Любопытен в этом рассказе и ее супруг. Этот «государственный муж на пробках и на вате», которого генерал Капцевич то боялся, то называл «гордым волокитою», являет в своем характере странные, но симпатичные типические черты другого, более раннего, «Александровского века». При недостатках, что он должен был заменить у себя «ватою и пробками», он умел быть милым и приятным, умел любить и был действительно любим даже ею, среди ее неистовых безумств, уронивших ее и его в петербургском свете непоправимо.
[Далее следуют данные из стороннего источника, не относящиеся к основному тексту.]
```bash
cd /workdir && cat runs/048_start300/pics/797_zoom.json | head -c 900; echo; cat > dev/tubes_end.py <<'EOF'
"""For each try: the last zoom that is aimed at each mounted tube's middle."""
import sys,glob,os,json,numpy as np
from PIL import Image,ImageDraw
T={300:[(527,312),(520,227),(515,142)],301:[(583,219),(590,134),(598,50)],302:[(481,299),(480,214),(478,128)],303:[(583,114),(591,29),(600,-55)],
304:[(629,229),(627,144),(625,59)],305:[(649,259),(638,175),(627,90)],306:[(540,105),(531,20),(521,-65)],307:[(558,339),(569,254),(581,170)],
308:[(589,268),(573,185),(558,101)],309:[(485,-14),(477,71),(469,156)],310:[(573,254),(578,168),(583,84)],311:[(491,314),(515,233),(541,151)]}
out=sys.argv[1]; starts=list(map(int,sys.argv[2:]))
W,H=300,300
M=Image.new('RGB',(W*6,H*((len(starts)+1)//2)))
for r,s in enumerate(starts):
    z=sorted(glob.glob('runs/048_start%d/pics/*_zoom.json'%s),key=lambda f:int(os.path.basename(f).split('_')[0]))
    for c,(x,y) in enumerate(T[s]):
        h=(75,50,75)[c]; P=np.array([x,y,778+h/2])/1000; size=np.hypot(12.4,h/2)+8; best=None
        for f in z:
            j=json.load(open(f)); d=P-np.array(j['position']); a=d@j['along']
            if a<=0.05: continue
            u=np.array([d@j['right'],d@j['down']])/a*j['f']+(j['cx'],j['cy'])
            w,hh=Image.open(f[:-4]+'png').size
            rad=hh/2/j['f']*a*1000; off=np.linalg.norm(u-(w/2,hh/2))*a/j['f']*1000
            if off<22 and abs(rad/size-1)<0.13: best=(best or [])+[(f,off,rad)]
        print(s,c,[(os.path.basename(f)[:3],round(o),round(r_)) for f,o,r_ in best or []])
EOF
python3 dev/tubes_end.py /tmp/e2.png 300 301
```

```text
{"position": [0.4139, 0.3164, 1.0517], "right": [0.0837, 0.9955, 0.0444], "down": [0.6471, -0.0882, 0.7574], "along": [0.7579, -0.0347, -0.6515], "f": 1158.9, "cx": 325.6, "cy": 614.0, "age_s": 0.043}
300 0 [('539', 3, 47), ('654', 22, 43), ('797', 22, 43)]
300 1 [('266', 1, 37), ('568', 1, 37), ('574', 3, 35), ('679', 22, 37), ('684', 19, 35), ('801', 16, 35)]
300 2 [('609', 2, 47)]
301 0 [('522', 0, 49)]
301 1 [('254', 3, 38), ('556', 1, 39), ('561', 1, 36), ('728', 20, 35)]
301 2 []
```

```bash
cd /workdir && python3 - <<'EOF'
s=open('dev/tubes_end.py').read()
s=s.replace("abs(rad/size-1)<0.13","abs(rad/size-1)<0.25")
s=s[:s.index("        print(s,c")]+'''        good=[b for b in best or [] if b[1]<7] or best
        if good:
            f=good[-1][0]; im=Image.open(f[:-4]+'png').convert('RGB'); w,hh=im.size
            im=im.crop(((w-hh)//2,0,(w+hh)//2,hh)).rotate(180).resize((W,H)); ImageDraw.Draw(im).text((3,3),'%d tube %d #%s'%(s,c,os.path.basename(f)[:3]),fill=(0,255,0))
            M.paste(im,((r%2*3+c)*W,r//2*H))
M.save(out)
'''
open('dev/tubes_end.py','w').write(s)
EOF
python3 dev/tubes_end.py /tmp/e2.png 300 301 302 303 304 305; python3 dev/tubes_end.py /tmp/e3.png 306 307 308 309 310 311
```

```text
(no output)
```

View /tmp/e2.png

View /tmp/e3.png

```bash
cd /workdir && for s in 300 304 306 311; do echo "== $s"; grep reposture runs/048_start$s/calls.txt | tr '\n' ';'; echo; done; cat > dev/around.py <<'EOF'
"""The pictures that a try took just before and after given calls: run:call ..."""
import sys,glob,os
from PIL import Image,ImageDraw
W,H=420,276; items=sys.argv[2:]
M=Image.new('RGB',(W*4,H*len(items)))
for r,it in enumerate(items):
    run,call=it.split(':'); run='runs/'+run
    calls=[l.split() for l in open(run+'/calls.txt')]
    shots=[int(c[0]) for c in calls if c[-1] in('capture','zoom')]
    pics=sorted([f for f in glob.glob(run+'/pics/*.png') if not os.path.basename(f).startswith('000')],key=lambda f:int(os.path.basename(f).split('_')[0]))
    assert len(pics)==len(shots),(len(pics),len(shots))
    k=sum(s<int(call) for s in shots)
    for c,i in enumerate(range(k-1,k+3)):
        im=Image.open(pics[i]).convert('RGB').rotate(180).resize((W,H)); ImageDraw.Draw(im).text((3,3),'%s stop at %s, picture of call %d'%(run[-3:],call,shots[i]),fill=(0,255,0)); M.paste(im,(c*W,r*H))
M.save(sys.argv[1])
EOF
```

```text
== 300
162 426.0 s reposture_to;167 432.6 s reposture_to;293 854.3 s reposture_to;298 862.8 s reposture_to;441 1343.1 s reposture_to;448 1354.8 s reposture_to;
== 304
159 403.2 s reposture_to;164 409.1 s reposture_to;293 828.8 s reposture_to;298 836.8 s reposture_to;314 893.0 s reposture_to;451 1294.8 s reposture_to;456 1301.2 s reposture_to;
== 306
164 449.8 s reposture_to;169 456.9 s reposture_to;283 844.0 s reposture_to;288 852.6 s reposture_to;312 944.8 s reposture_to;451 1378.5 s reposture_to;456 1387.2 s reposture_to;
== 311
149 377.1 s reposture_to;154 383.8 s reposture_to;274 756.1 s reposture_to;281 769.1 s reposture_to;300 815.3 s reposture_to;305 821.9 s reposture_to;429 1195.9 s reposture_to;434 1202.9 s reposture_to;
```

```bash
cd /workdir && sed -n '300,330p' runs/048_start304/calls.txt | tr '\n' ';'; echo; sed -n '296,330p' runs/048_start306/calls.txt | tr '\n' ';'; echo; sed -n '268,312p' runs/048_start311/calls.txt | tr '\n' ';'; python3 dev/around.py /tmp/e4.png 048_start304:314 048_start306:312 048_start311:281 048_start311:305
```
Словом, жизнь «очаровательной смолянки» далеко не исчерпана записками синодального секретаря, встреча с которым составляла в ряду ее затейных упрямств один эпизод, и притом, конечно, весьма неважный. «Это была еще проба пера и чернил». Все, в чем она успела до сих пор проявить свою сорванцовскую энергию, совершено ею почти на самом расцвете жизни, «когда ее темперамент и воля были еще сравнительно слабы и несмелы». Удаление ее от двора и отвержение высшим кругом русского светского общества последовали, когда ей не было более двадцати трех лет, а натура ее была не из тех, которые способны киснуть и плакаться о репутации. Ничто совершившееся не занимало ее размышлений надолго: что раз прошло, то все равно как будто и не бывало. Поэтому она не грустила и не дала себе затеряться или увязть в бесплодных раскаяниях и сожалениях. Напротив, она смело шла далее своим путем, только при более окрепшем уме и какой-то угарной смелости. Ненасытимая жажда приключений ставила ее не раз лицом к лицу с невообразимым сбродом и потом вдруг останавливала на ней внимание Наполеона III. Это было в Париже около 1850 года когда она была уже снова вдовою и ей исполнилось за сорок лет. Она и тогда была еще столь очаровательна, что заставила президента среди его борьбы с Кавеньяком и рискованных хлопот об уничтожении законодательного собрания, выучить для нее на бале «три русские слова»:
– Я вас люблю.
В знак взаимной национальной любезности она ответила ему на это по-французски:
– Et moi aussi.[8 - И я тоже (франц.).]
Что касается до нее, то она на этот раз лгала.
В ее «угарной голове» сверкнула мысль предвосхитить карьеру Евгении Монтихо, графини де-Тэба… и если бы это ей удалось, то мир увидал бы на троне существо гораздо более причудливое, чем Мессалина.